Optical study of pulsars (Optical photometry)

The Crab Pulsar emits radiation at all wavelengths from radio to extreme γ-rays including the optical. We have performed extremely high time resolution multicolor photometry of the Crab Pulsar at optical wavelengths to constrain the high energy emission models for pulsars. Our observations with 1 microsecond time resolution are a factor of 20 better than the previous best observations.; We have completely resolved the peak of the main pulse of the Crab Pulsar in optical passbands. The peaks of the main pulse and the interpulse move smoothly from the rising branch to the falling branch with neither a flat top nor a cusp. We find that the peak of the Crab Pulsar main pulse in the B band arrives 140 microseconds before the peak of the radio pulse.; The color of the emission changes across the phase. The maximum variation in the color ratio is about 25%. The bluest color occurs in the bridge region between the main pulse and the interpulse. The Crab Pulsar has faded by 2 ± 2.8% since the previous observations in 1991 using the same instrument.; The statistics of photon arrival times are consistent with atmospheric scintillation causing most of the variations in addition to the mean pulse variations in the shape. However, the autocorrelation function (ACF) of the Crab Pulsar light curve shows extra correlations at very short time scales. We identify two time scales, one at about 20 microseconds and another one at about 1000 microseconds at which we observe a break in the ACF. We conclude that these short timescale correlations are internal to the pulsar.; We attribute the extra correlation observed in our data to microstructures.
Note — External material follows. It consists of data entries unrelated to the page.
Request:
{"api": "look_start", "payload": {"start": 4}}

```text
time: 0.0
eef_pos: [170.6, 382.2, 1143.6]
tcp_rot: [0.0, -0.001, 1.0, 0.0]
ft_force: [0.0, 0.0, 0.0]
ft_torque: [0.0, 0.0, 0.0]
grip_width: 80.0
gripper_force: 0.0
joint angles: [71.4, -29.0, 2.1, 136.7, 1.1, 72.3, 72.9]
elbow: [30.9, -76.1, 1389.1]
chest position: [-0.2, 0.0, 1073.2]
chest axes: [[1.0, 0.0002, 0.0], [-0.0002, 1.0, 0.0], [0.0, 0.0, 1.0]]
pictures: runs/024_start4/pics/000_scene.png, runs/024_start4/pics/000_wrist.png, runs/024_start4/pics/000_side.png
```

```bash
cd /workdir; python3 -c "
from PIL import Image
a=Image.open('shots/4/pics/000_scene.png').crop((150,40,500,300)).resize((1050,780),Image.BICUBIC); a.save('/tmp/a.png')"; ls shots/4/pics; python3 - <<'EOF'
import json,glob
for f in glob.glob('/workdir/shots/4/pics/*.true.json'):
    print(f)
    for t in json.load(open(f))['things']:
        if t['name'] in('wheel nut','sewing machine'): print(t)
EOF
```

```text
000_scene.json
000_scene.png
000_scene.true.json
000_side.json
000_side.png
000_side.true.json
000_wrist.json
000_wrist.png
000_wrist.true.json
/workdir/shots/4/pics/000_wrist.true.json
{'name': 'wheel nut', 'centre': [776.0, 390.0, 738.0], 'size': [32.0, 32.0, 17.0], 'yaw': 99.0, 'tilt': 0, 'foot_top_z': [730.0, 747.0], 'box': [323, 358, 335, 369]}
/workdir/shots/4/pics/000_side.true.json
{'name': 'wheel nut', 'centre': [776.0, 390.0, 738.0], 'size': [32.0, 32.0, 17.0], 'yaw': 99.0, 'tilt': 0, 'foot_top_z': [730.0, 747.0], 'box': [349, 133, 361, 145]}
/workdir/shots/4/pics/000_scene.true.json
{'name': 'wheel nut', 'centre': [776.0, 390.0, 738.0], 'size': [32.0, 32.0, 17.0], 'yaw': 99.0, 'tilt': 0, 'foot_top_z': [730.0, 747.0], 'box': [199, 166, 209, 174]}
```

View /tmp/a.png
This is the first time evidence for microstructures has been observed outside the radio wavelengths. The upturn in the ACF at short time scales depends on the color. The U band shows about 10% more correlation at short time scales while the R band shows only about 3% change.; We have also observed the young X-ray pulsar PSR 0656+14 at optical wavelengths. We do not detect any periodicity at the radio pulsar period up to a limiting magnitude of about 26.5.